A story from 1887 called breakfast at a continental hotel “a slight affair,” and that “Americans generally complain bitterly of the difficulty of getting a ‘decent’ breakfast.” A Harper’s Weekly story from 1896 looks back fondly at “Breakfast in the Old Days” before “European travel” wrought its “depleting effect upon that fine old institution — breakfast.” It continued that pie should be brought back to the breakfast table, “and the ‘Continental breakfast’ should be banished from a hemisphere where the Monroe Doctrine and the pie should reign supreme.”

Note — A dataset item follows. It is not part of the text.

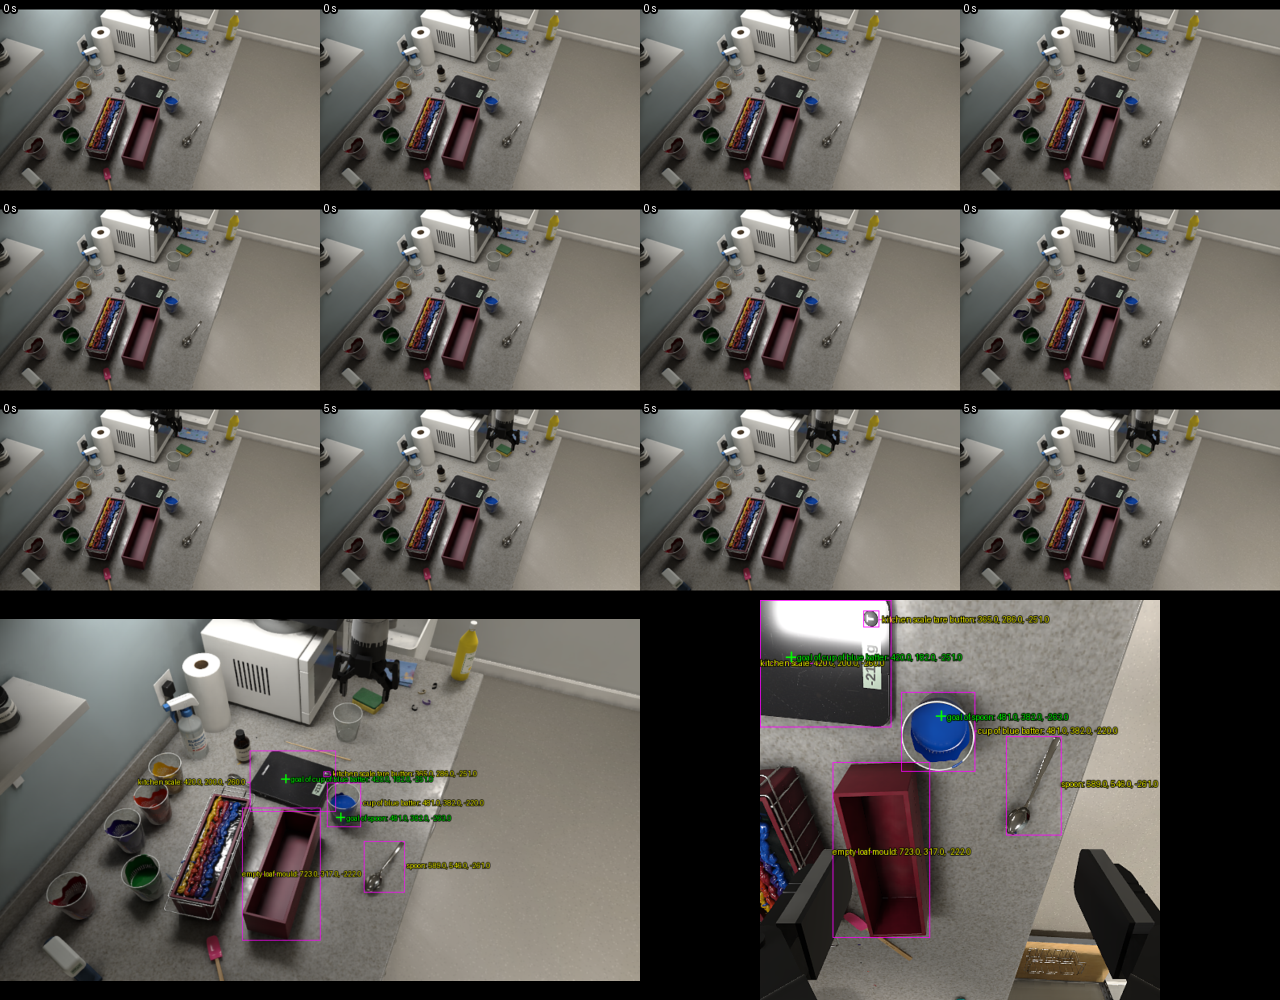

So the war raged and the thinly veiled xenophobia and open ethnocentrism continued in the papers. But by the 1930s, open-minded travelers were winning out. Hotels listing continental breakfasts as a main attraction were advertised as far up as Vermont. After World War II, the expanded highway system led to small roadside towns that had hotels lining the main roads through. Hotel chains like Best Western and Hilton came up in the 1960s and ‘70s. Continental breakfasts were easy for on-the-go drivers and, perhaps more importantly, cheap for hotels. To this day, online booking sites and flashing hotel signs give travelers insight into the light fare they’ll get in the morning.

Buffet meal at a hotel, continental breakfast

Photo: Alexander Tolstykh/Shutterstock

Americans have accepted the idea that cereal, plastic-wrapped bagels and muffins, and some fruit (sometimes fresh, often canned) constituted the de rigueur American hotel breakfast. What used to be associated with un-American coastal elites in the cities started to become looked at as the cheapest possible option and only exciting for people who don’t get out much. So much so that a skit on Key and Peele from 2013 lampoons a businessman confronted with a hotel continental breakfast who looks at the spread and says, “All the European countries lay before me, where should I fly to first?” Then he proceeds to eat a “Danish, clearly from Brussels” before exclaiming, “I love being incontinent, it’s a delight for the senses!”

In a way, it’s a sign that the American war over continental breakfast continues. Only this time, “the alien whose name is Continental Breakfast” is as assimilated into America as apple pie.